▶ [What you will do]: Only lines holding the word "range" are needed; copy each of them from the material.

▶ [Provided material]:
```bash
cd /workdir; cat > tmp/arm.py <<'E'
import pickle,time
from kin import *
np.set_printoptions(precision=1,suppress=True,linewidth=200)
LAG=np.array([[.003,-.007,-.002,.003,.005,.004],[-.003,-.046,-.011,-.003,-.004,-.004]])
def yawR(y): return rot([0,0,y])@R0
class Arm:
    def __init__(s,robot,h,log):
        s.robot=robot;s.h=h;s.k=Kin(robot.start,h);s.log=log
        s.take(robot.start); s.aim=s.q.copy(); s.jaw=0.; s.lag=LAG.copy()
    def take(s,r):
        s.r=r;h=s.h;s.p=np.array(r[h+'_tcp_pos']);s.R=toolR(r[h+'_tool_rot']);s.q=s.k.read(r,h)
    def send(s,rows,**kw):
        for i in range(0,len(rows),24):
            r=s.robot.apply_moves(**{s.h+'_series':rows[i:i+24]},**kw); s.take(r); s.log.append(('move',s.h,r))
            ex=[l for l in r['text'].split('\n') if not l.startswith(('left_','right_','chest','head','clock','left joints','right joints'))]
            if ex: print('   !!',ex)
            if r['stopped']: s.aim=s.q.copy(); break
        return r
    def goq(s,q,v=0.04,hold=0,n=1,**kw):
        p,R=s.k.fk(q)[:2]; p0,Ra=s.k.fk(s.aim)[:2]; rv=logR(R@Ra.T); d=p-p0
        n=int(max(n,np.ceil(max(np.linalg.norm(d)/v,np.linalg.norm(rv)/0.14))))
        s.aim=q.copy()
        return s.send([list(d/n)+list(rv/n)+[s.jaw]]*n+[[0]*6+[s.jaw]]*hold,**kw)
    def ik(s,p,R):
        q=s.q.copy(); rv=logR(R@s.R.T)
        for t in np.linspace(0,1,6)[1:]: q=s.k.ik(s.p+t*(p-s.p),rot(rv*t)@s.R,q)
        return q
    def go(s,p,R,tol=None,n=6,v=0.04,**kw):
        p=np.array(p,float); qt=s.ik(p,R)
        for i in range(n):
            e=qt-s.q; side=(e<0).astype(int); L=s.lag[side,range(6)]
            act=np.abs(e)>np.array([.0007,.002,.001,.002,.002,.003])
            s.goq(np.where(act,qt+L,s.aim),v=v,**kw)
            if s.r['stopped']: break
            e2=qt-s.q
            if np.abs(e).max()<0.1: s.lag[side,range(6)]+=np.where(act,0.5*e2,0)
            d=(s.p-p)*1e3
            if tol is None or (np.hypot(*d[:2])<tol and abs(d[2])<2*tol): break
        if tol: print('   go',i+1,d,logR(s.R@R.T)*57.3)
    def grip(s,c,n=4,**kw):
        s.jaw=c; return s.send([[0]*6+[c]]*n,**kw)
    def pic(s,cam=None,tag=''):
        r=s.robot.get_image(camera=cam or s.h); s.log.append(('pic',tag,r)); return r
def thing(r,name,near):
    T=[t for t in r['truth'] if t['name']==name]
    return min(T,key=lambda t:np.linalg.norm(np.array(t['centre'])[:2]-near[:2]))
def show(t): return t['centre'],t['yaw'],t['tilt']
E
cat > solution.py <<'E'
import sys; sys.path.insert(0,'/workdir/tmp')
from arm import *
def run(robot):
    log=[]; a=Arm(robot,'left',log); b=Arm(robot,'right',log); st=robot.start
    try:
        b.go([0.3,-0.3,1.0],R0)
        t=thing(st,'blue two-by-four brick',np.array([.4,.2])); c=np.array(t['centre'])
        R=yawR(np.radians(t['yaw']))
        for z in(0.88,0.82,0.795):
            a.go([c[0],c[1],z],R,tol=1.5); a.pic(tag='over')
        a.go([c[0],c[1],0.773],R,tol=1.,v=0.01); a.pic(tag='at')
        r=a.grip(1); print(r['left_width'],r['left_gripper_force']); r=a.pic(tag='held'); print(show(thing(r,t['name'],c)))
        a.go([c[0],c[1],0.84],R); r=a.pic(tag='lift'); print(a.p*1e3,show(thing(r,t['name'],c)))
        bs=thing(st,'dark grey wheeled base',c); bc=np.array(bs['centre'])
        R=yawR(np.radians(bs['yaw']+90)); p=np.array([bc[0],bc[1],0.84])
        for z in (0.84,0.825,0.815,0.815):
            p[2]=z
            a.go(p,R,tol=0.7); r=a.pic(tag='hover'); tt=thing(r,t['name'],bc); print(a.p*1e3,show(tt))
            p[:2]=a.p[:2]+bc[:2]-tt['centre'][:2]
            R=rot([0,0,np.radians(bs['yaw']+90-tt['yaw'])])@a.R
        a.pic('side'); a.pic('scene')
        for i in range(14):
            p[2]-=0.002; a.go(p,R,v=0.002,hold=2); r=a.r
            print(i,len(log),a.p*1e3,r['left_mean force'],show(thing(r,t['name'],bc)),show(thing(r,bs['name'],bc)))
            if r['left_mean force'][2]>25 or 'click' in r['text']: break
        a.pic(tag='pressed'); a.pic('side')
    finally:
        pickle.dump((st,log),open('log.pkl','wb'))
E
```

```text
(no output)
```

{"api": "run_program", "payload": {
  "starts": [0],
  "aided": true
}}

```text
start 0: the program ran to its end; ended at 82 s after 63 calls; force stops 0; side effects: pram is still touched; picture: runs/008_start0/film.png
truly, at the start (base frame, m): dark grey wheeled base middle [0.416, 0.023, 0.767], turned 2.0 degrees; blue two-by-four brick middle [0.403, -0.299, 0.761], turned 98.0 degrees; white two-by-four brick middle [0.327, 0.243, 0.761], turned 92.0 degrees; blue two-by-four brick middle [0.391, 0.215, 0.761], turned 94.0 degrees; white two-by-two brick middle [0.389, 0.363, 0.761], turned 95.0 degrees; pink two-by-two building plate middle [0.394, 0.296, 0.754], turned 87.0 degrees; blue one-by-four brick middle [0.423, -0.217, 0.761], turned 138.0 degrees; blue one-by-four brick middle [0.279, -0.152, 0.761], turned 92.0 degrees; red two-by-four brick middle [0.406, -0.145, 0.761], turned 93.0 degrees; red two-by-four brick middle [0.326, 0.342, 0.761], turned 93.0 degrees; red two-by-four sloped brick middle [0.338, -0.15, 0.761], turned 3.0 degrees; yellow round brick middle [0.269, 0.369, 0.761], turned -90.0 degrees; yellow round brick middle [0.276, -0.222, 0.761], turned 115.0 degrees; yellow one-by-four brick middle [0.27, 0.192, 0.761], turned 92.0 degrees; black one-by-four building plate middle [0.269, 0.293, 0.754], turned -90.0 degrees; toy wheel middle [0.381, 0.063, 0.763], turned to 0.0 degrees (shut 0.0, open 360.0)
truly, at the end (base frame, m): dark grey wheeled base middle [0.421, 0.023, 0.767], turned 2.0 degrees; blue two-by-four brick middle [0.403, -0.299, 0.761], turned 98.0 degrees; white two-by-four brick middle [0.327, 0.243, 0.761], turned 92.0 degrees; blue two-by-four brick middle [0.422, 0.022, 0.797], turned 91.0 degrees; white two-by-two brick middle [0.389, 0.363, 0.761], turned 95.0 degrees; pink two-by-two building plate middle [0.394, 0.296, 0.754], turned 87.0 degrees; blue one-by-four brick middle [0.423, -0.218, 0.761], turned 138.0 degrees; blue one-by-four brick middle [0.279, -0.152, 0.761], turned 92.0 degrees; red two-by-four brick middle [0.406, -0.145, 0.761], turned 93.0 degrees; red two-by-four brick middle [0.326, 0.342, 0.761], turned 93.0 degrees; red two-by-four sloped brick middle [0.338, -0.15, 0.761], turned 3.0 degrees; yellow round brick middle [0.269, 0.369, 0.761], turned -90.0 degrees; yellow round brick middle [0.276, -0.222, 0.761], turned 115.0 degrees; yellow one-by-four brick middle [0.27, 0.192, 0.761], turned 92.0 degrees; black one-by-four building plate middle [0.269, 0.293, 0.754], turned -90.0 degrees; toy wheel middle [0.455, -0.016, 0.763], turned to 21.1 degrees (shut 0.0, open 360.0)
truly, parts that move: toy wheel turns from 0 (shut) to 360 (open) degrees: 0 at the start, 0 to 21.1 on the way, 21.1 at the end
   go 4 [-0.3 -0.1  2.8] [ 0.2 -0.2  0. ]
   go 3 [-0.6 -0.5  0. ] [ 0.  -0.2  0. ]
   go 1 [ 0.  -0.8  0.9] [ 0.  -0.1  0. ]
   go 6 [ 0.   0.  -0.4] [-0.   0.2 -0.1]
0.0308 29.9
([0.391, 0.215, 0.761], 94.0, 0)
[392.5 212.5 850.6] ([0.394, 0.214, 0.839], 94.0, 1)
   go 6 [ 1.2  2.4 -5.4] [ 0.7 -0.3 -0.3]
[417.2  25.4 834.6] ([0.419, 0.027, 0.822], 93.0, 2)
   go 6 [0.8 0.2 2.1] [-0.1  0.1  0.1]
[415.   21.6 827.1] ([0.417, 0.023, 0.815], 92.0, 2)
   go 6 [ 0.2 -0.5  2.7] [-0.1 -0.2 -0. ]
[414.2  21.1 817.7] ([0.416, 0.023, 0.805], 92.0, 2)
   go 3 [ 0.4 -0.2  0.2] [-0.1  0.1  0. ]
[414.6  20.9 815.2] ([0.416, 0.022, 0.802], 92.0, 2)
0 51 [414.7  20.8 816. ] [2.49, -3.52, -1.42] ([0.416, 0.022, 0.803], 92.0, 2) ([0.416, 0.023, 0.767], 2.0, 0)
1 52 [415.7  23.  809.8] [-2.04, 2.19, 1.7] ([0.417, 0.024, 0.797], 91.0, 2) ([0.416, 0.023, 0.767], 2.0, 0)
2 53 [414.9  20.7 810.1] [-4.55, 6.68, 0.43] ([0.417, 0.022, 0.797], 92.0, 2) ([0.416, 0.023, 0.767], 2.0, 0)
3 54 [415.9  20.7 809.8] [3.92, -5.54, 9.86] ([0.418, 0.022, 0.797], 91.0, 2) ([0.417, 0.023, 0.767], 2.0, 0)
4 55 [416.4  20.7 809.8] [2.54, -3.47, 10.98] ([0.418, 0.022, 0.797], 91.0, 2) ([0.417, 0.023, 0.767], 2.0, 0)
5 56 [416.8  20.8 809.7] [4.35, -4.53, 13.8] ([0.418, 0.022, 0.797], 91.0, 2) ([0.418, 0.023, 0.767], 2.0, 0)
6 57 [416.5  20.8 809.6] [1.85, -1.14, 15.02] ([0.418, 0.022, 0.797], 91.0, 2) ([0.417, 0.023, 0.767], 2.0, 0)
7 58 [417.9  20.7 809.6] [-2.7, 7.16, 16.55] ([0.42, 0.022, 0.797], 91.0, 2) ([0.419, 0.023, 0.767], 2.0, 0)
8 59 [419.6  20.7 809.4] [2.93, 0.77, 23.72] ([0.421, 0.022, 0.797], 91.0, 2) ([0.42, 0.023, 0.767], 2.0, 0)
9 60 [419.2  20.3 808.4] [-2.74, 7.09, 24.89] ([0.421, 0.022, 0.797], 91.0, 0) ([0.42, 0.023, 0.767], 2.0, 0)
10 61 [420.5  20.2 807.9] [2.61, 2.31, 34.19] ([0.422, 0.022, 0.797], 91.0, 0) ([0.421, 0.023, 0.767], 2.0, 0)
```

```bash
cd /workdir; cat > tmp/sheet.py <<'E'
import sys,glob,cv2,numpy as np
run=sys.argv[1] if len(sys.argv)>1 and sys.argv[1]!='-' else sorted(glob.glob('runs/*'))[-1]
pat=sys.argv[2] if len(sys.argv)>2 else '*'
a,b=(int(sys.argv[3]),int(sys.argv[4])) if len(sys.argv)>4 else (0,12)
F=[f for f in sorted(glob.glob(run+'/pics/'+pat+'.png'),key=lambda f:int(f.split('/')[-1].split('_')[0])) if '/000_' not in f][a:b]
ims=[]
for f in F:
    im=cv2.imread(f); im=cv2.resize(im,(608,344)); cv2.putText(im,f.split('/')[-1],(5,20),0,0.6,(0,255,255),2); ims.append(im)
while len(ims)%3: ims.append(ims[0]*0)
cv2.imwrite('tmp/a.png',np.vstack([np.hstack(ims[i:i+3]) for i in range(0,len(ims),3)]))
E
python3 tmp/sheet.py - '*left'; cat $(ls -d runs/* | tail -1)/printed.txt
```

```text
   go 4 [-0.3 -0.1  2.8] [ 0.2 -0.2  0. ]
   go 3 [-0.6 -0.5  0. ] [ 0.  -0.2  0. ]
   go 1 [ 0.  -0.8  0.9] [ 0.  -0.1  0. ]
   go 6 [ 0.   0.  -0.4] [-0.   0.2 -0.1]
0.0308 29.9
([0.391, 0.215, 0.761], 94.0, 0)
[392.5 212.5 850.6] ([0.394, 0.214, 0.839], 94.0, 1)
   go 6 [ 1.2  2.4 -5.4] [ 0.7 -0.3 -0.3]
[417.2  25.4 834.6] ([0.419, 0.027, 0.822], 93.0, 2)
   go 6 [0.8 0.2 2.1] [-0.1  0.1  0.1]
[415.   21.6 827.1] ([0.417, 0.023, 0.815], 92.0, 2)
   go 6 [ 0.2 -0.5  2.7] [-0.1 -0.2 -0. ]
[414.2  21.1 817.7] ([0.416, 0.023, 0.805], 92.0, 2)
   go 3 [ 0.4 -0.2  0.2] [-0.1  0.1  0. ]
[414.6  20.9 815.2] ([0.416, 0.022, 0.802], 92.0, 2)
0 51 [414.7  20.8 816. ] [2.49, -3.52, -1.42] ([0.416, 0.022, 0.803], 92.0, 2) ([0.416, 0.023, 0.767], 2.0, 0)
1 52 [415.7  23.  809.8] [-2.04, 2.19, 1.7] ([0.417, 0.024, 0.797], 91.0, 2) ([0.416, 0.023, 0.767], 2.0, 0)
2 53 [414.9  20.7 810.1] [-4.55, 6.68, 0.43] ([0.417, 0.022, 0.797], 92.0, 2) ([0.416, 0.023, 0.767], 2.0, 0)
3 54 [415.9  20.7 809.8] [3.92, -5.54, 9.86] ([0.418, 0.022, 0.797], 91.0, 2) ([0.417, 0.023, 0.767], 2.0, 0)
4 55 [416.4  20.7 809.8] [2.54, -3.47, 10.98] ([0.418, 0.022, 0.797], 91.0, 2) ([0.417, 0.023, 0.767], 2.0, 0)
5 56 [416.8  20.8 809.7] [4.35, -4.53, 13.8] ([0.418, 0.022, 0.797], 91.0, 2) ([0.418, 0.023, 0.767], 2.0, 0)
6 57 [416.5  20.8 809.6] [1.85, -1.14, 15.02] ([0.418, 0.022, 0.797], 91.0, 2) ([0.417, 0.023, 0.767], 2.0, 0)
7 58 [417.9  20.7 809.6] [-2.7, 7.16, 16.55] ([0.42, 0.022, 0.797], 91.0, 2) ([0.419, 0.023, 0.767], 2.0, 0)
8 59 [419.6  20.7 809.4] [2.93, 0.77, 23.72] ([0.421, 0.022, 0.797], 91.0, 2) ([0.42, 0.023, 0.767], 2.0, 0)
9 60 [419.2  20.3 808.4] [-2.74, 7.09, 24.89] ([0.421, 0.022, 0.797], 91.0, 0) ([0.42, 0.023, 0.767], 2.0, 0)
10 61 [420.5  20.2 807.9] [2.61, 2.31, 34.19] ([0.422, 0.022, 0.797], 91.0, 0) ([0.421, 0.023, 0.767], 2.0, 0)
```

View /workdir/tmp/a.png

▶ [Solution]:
        for i in range(0,len(rows),24):
        for i in range(n):
            e=qt-s.q; side=(e<0).astype(int); L=s.lag[side,range(6)]
            if np.abs(e).max()<0.1: s.lag[side,range(6)]+=np.where(act,0.5*e2,0)
        for i in range(14):
cv2.imwrite('tmp/a.png',np.vstack([np.hstack(ims[i:i+3]) for i in range(0,len(ims),3)]))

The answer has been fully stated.